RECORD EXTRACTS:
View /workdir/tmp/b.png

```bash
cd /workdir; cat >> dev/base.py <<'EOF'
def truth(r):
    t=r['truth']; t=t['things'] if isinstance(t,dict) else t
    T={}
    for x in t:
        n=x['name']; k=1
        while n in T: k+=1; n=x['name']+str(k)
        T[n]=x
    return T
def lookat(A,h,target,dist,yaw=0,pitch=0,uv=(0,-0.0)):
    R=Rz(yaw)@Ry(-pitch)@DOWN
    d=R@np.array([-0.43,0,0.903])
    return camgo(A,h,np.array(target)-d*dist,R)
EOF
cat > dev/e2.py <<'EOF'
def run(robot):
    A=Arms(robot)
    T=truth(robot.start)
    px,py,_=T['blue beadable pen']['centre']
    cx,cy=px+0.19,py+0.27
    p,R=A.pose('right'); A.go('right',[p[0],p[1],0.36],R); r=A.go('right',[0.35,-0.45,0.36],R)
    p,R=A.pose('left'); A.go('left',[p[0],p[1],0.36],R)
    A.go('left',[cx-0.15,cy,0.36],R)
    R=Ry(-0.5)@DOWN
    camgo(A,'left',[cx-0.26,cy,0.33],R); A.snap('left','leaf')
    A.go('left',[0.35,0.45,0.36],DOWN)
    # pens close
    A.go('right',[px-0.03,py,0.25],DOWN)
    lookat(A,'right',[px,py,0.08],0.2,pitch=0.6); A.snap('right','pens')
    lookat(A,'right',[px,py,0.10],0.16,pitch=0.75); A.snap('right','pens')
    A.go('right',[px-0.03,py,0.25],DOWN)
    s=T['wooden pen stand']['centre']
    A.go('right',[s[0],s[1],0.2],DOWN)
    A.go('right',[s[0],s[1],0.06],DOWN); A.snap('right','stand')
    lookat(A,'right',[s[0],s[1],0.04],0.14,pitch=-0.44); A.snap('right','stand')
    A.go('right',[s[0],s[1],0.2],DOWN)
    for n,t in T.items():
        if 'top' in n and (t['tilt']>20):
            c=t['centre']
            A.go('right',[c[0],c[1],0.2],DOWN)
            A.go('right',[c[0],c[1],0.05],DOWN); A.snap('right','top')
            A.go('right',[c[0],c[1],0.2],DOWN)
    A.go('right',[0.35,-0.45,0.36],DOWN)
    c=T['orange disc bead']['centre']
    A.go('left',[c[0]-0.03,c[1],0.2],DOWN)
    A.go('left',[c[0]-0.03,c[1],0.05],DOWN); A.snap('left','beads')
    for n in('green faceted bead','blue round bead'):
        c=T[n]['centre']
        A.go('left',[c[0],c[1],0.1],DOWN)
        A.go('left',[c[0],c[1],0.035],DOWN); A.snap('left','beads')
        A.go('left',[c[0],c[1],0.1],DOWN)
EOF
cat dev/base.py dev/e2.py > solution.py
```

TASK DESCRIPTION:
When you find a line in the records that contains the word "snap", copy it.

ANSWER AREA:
    camgo(A,'left',[cx-0.26,cy,0.33],R); A.snap('left','leaf')
    lookat(A,'right',[px,py,0.08],0.2,pitch=0.6); A.snap('right','pens')
    lookat(A,'right',[px,py,0.10],0.16,pitch=0.75); A.snap('right','pens')
    A.go('right',[s[0],s[1],0.06],DOWN); A.snap('right','stand')
    lookat(A,'right',[s[0],s[1],0.04],0.14,pitch=-0.44); A.snap('right','stand')
            A.go('right',[c[0],c[1],0.05],DOWN); A.snap('right','top')
    A.go('left',[c[0]-0.03,c[1],0.05],DOWN); A.snap('left','beads')
        A.go('left',[c[0],c[1],0.035],DOWN); A.snap('left','beads')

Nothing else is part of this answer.